The basic goals and tasks ensuing from the EFA programme were accepted at development of educational projects of school-political nature1 which is in agreement with item 2 of the Introduction of Framework for Action to Meet Basic Learning Needs (Guidelines for Implementing the World Declaration on Education for All, March 9, 1990).

Therefore all the efforts that after the 1989 political transformations were aimed to improve education and training, including adult education, are consistent with the goals of Education for All set and adopted by all UNESCO member countries in Jomtien. The next pages should be an evidence thereof.

1. EFA goals and targets

The general goals and targets of basic education in Slovakia have been already traditionally a centre of attention of the citizens. They are interested in all aspects and conditions of education and training at schools. The political parties and coalition government formations pay thus a great attention to education in general in all of their educational-political programmes.

In the decade assessed we have marked a dramatic development in quality of educational policies which started in November 1989. Among the central appeals were the requirements of students and citizens for abolition of the leading role of the Communist Party in the education system, for removal of Marxist ideology from the content of education and teaching at schools, for abolition of the unified school, for elimination of the principle of collectivism and its replacement by the principle of individual development of personality within school education and classes, and for elimination of the class principle in educational policy and school practice.

During 1990, the currently valid education laws, decrees and regulations were amended in agreement with the above requirements.

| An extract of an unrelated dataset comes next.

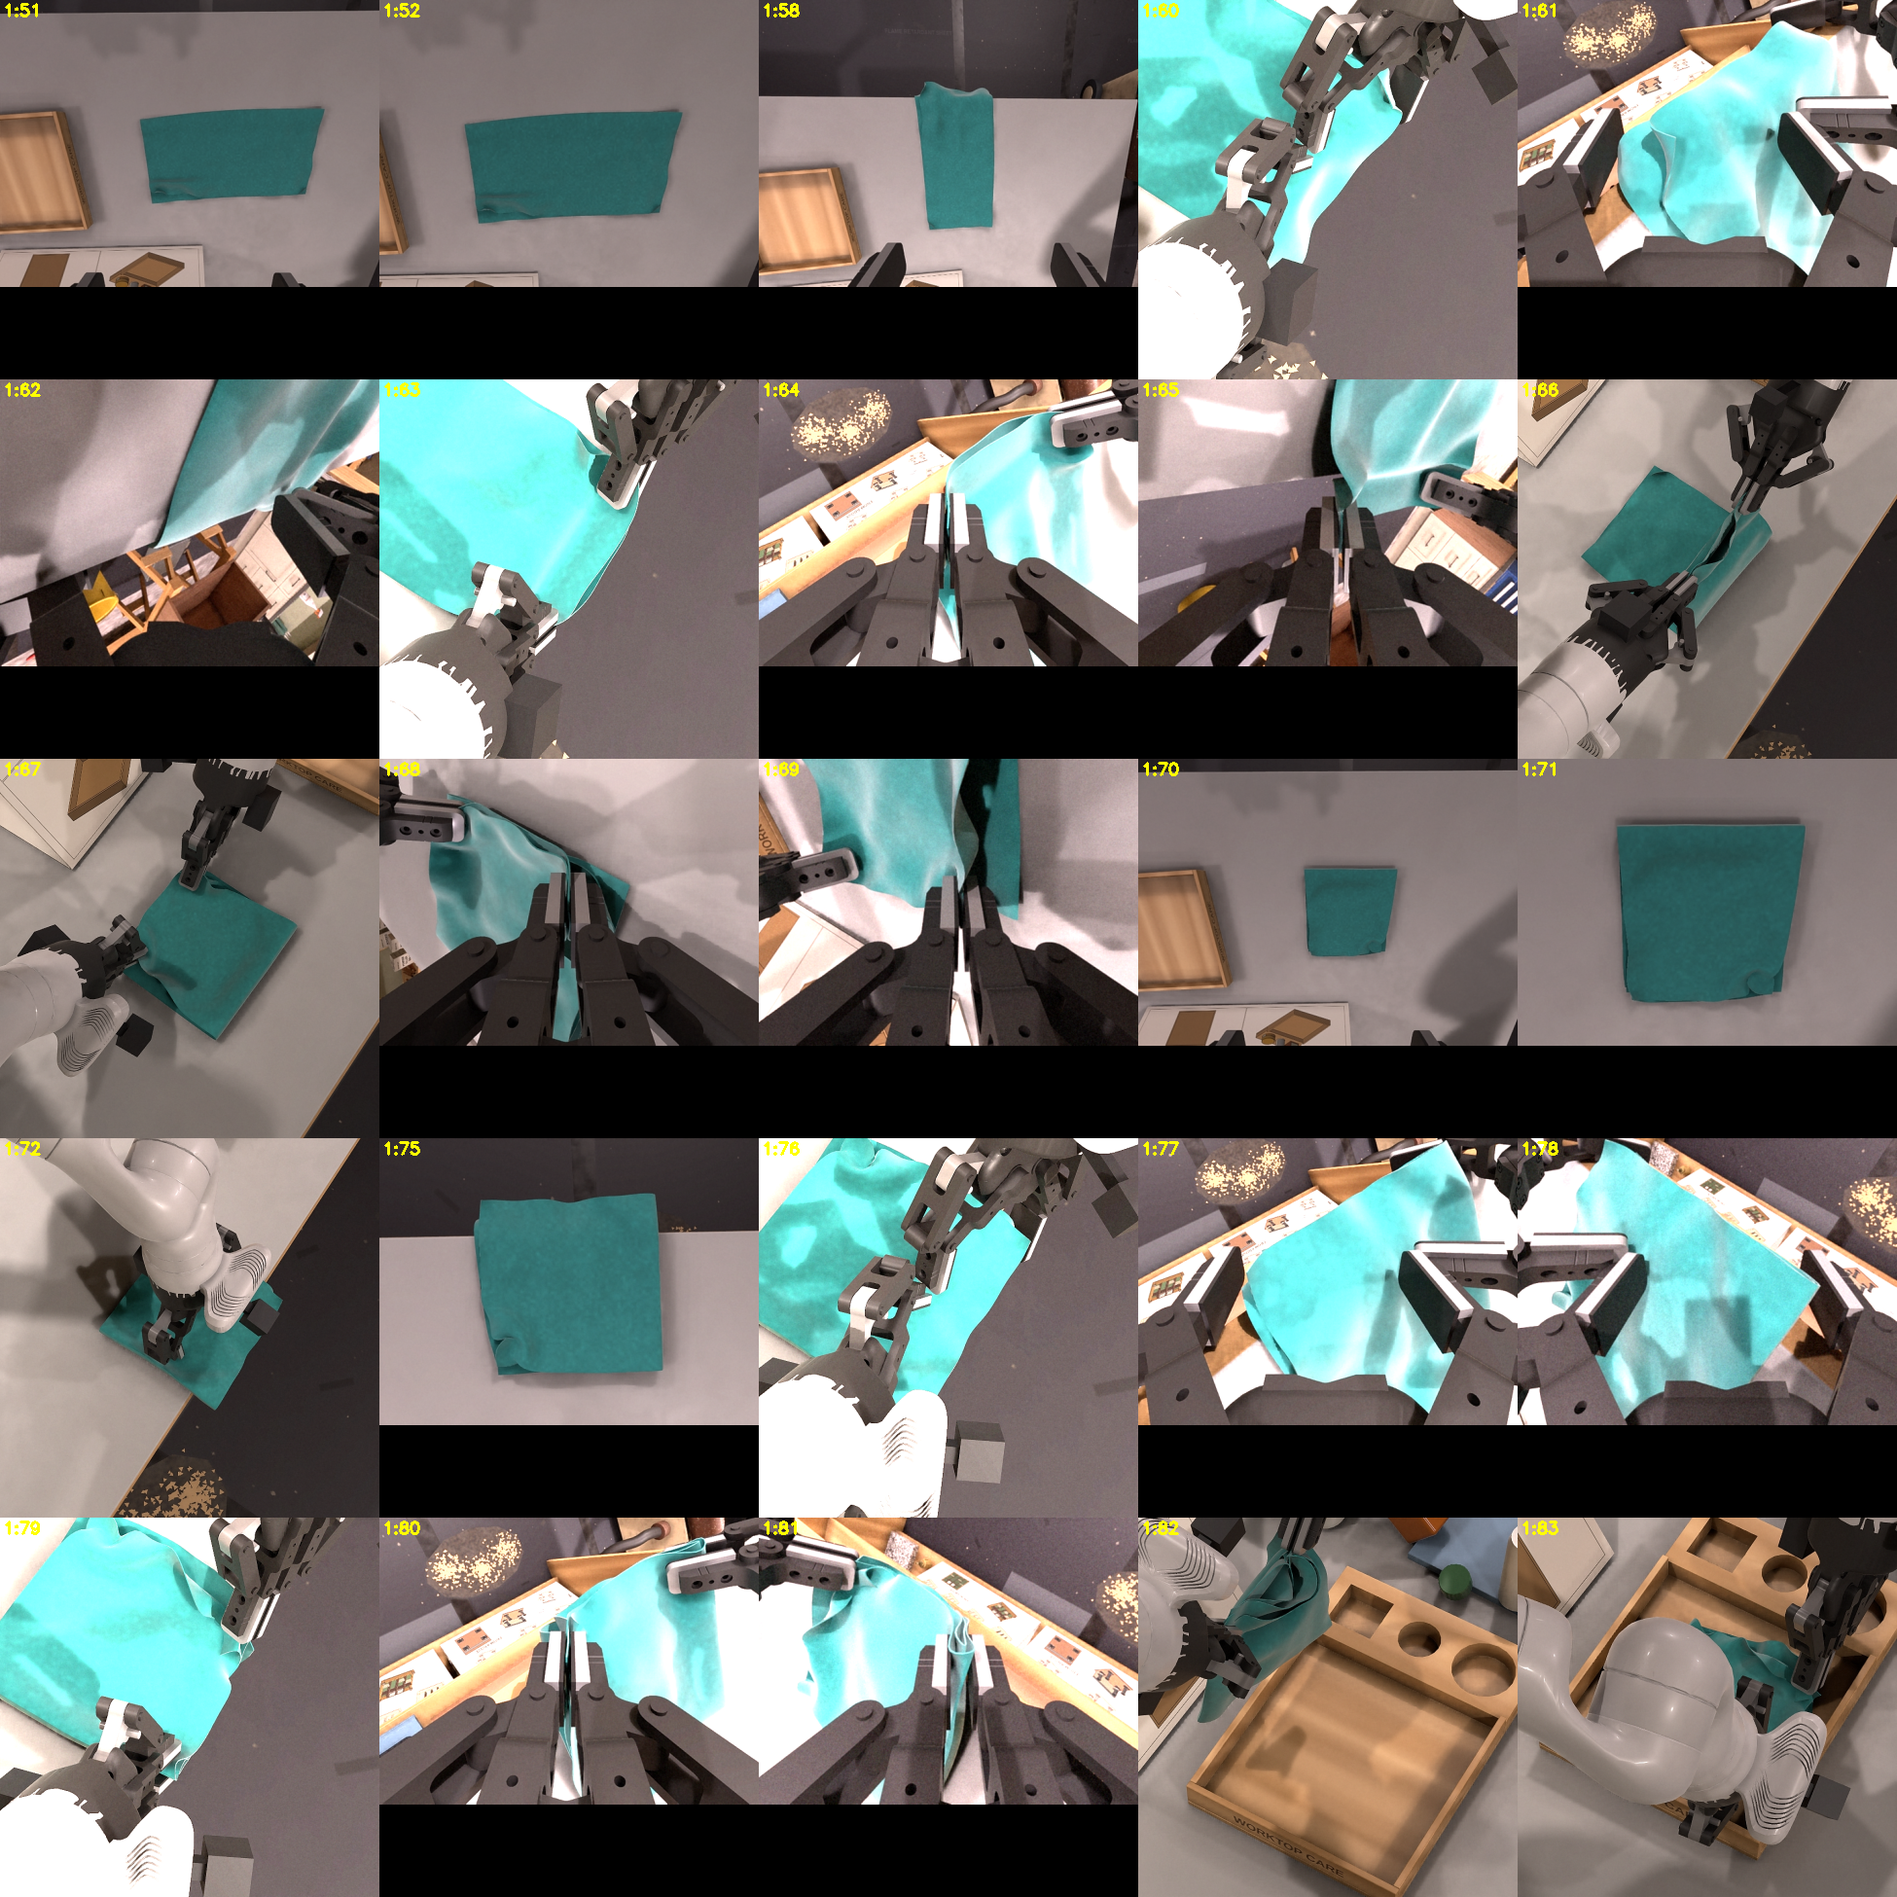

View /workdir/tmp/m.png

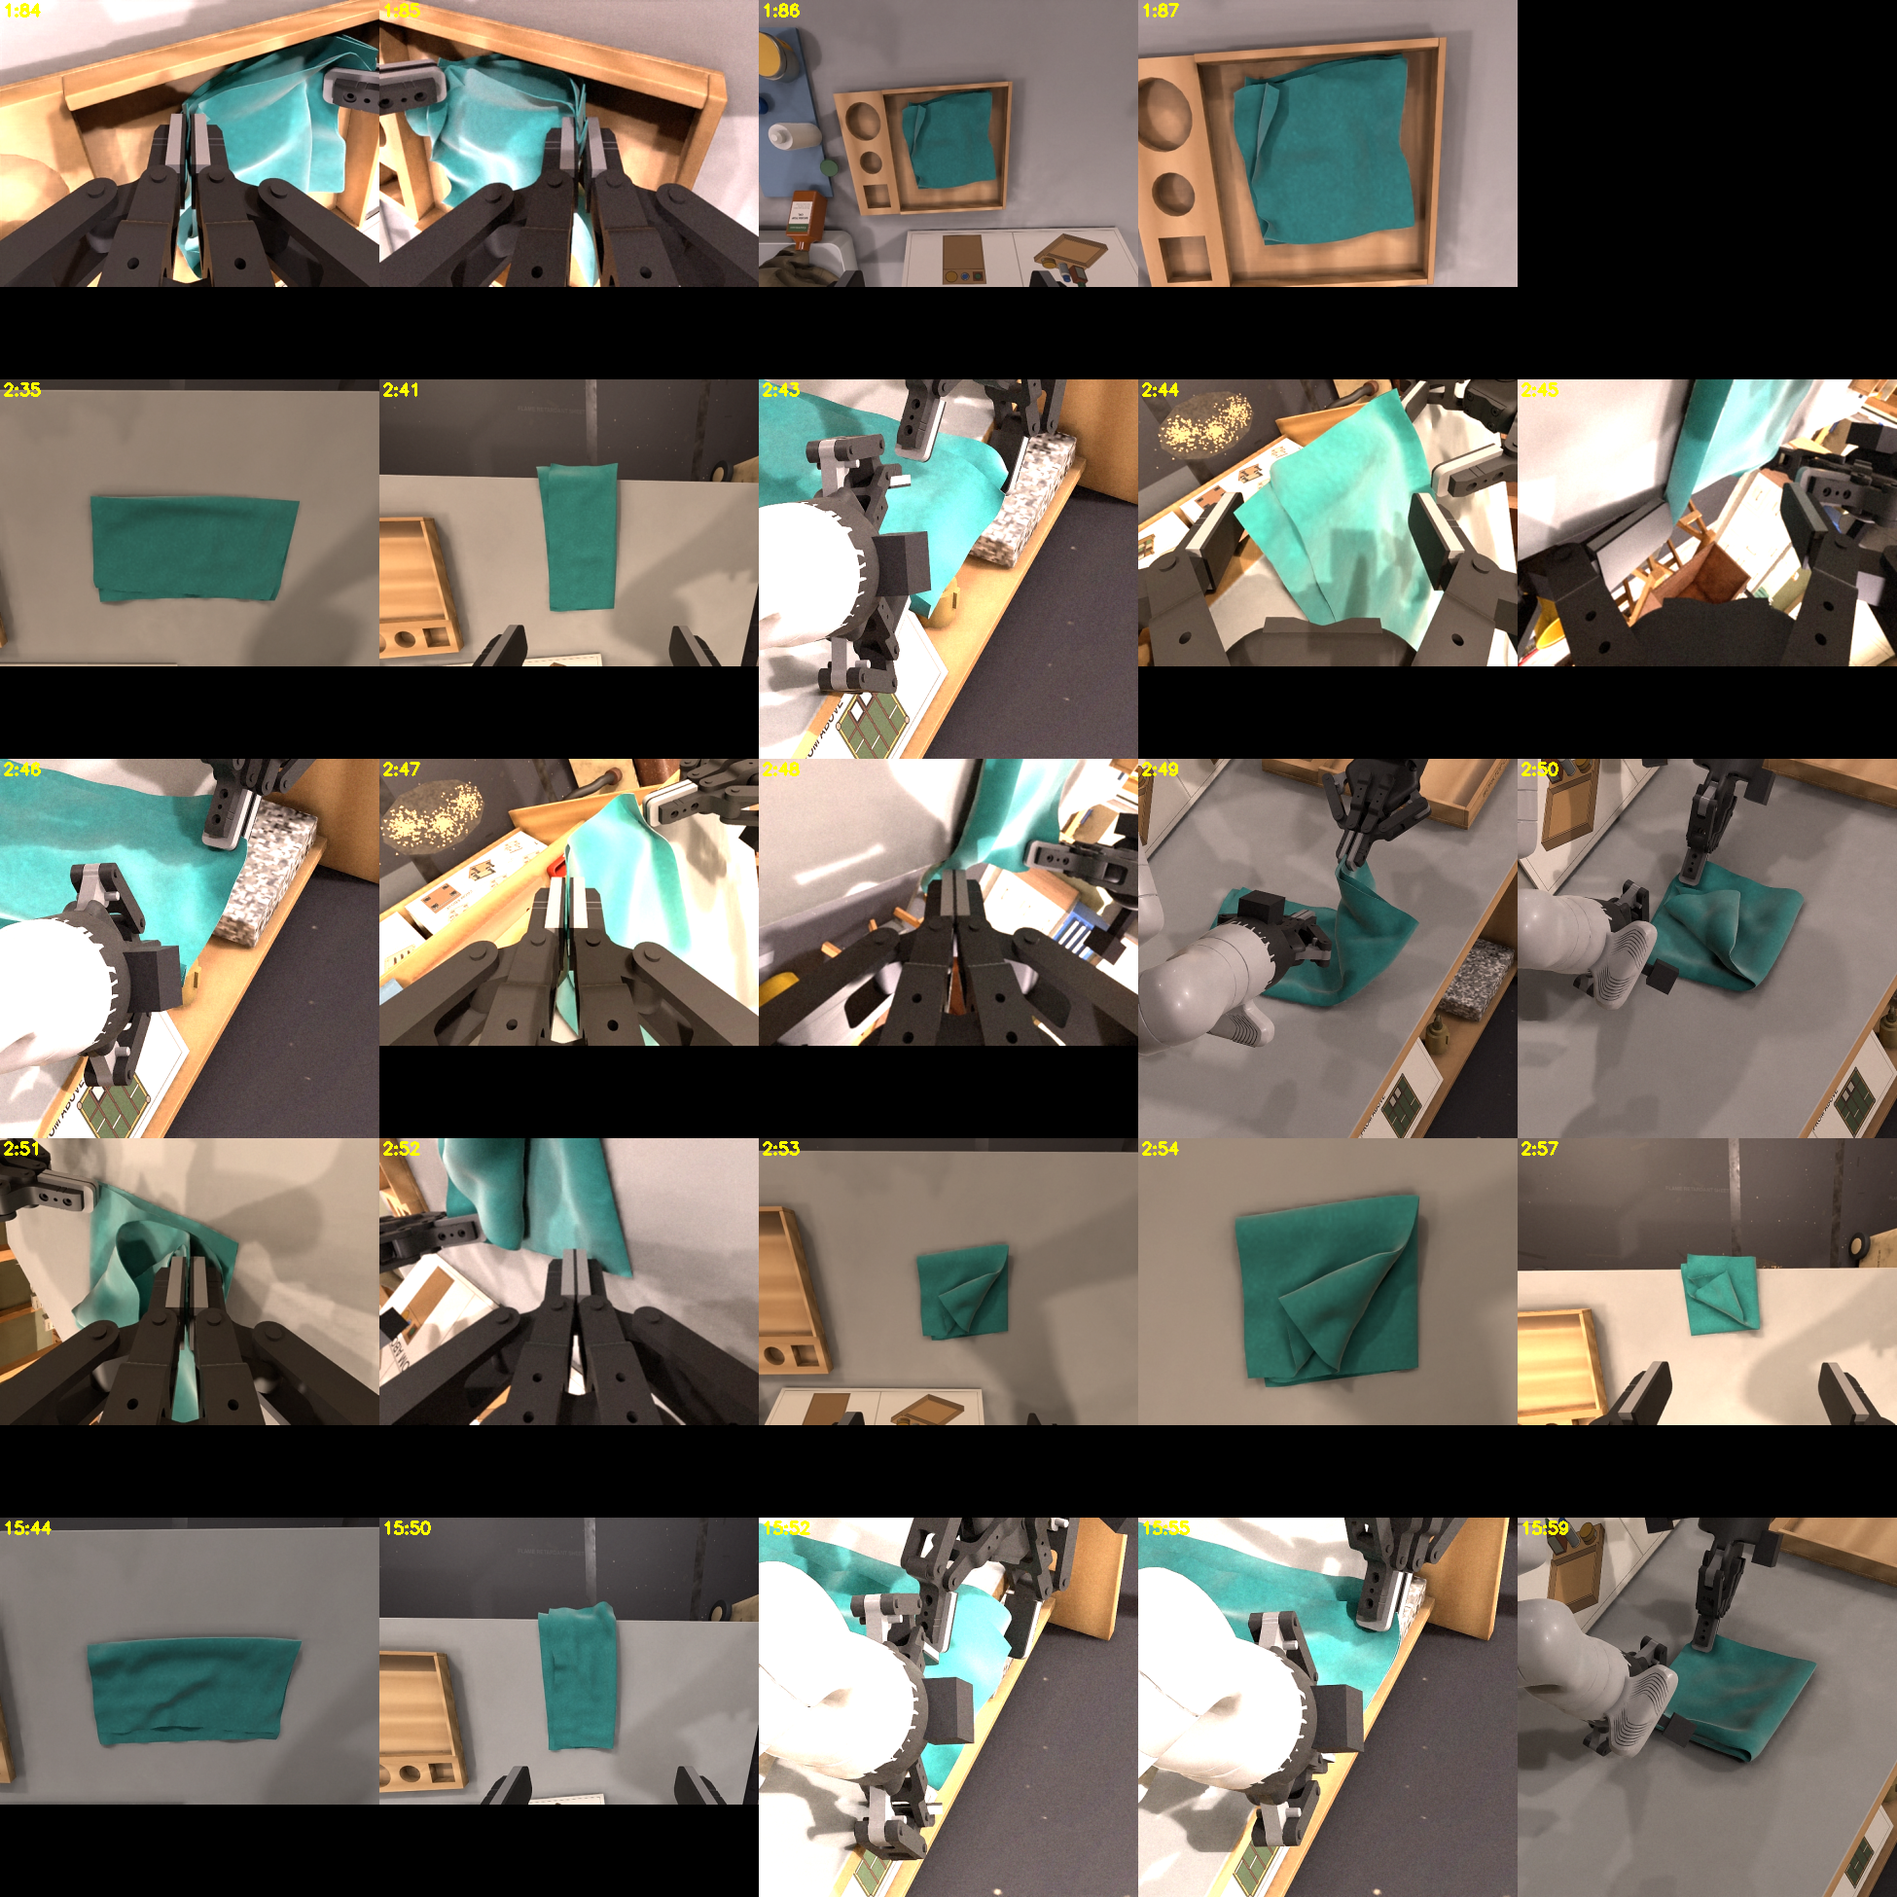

Hence the road towards democratization of school was open.

The expert teams of pedagogues, psychologists and other professionals worked out proposals on new concept of the education system, education and training. At the beginning the efforts dominated to change the "school spirit" the main feature of which should be a creative atmosphere among teachers, pupils and students, including optimum interaction and communication between teachers and pupils at all school types and levels. As the main reasons of unsatisfactory state of education were considered: administrative-bureaucratic and excessively centralized management; non-competent interference of the communist party apparatus into the education system; insufficient share of the State budget in education; rigidity of individual types, kinds and levels of education; shortcomings in admission procedure at the pupils’ progress from lower to higher grades and types of schools, and shortcomings in teachers’ recruitment; underestimation of teacher’s social status and suppression of his personality; low competence in educational management and some teachers, too; protectionism, nepotism, corruption, slapdash; low level of development of educational sciences, and of activities in research and methodical institutions in the education sector.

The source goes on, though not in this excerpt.